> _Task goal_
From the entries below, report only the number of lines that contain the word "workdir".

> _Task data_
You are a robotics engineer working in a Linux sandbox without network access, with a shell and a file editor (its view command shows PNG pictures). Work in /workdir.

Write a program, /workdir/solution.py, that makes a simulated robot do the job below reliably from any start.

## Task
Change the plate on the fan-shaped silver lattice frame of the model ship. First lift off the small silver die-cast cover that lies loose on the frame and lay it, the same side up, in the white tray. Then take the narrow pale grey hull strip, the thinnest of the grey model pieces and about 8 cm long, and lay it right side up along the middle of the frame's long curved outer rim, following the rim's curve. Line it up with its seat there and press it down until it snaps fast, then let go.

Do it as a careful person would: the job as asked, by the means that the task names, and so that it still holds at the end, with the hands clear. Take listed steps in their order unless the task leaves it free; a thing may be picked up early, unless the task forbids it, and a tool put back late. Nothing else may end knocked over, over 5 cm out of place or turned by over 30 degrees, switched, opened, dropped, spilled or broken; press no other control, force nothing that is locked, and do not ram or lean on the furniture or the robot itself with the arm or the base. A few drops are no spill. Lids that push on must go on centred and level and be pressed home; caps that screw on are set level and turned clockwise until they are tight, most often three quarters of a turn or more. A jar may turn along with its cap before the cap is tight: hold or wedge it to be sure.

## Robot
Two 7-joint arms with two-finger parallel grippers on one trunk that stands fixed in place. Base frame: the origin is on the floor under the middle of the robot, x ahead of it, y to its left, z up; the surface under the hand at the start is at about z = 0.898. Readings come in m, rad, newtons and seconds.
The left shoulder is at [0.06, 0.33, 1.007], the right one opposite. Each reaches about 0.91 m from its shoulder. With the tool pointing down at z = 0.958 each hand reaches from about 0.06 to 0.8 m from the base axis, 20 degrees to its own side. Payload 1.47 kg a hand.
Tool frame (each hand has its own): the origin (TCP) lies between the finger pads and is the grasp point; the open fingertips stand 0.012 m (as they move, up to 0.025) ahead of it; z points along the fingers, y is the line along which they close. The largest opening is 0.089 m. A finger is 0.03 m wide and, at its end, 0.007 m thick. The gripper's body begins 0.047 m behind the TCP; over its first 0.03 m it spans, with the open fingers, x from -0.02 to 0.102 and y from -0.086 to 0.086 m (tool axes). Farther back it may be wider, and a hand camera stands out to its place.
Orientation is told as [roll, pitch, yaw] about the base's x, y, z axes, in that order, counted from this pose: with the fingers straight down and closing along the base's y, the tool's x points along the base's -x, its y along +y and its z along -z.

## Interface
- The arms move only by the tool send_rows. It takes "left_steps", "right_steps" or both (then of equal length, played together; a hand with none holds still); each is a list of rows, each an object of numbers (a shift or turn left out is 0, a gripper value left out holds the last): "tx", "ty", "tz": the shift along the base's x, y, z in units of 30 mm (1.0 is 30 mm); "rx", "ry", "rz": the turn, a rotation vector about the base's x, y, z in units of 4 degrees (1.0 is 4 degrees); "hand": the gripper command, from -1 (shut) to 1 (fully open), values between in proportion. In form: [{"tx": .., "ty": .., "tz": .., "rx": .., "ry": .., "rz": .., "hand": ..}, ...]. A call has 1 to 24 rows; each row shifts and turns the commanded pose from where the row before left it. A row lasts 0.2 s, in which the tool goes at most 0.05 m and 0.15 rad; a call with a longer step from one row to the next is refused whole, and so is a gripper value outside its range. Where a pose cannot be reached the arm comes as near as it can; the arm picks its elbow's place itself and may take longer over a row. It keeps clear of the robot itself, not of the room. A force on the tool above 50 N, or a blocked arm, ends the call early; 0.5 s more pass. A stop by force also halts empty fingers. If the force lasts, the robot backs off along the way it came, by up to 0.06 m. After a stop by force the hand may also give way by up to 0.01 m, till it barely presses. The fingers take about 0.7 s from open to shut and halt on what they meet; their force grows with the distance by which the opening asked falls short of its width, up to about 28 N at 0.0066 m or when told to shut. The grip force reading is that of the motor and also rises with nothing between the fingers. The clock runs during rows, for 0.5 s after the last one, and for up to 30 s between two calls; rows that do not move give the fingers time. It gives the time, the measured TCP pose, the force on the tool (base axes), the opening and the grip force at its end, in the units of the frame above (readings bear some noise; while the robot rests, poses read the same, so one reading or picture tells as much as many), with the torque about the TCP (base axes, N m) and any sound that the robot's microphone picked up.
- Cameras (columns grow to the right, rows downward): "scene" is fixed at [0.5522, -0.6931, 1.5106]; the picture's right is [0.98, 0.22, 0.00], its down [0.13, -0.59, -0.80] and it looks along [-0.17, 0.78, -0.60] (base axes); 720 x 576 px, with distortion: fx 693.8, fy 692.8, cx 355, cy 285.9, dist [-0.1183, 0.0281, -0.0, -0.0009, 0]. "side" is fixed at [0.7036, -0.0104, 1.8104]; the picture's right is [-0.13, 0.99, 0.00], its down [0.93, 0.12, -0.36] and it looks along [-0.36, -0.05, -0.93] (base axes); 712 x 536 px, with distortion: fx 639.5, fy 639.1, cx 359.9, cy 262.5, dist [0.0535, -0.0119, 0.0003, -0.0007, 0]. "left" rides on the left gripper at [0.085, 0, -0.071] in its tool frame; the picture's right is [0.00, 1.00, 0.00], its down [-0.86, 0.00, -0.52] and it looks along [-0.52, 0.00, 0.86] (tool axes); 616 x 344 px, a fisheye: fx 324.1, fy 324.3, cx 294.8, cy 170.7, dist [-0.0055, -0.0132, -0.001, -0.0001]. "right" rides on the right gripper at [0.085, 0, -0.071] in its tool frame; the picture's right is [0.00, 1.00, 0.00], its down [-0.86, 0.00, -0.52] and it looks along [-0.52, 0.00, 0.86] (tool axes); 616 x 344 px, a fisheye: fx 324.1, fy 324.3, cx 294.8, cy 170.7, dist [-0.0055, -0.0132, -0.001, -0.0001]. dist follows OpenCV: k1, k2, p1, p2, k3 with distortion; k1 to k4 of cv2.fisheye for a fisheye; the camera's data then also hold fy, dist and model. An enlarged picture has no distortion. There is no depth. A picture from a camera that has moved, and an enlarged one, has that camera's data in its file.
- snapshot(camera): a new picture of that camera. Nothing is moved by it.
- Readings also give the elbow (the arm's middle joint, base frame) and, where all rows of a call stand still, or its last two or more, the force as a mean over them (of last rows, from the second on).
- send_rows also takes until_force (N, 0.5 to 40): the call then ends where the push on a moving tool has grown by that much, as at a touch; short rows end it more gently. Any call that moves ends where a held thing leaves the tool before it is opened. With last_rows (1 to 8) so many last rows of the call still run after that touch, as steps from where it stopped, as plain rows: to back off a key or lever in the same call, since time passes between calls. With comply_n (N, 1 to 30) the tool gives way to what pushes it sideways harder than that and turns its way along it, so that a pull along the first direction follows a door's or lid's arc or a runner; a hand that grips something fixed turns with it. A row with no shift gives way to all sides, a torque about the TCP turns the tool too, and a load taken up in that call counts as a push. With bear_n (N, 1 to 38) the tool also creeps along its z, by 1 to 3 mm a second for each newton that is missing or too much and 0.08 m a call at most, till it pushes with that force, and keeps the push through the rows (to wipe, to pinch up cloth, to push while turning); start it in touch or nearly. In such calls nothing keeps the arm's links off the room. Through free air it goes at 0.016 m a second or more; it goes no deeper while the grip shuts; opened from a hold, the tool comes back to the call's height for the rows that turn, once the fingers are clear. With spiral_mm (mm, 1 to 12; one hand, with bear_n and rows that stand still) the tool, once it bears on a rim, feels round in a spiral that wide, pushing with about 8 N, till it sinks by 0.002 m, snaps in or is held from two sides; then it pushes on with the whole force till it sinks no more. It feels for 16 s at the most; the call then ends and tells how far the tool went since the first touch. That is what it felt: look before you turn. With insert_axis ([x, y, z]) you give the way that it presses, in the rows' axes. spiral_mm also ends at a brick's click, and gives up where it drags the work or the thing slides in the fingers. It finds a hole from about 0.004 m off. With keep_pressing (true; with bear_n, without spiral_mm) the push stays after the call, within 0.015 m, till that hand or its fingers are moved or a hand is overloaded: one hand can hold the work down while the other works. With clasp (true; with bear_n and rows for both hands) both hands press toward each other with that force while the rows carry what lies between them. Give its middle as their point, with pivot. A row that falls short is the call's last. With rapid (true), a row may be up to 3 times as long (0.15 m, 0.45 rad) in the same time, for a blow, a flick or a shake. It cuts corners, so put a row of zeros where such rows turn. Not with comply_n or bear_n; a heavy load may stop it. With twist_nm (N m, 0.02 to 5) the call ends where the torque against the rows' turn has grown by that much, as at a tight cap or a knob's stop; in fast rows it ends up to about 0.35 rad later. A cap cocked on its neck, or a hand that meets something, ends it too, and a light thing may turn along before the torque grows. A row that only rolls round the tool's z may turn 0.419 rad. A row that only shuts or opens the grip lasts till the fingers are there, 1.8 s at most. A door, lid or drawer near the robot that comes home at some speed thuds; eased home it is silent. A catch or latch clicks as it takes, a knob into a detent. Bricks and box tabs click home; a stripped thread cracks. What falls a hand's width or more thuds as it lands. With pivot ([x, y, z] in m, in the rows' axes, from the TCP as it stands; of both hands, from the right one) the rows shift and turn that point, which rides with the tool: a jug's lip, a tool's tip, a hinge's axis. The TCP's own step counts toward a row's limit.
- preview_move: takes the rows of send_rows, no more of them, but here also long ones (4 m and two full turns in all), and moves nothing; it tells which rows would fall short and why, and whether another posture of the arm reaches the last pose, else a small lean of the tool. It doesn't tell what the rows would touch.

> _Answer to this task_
2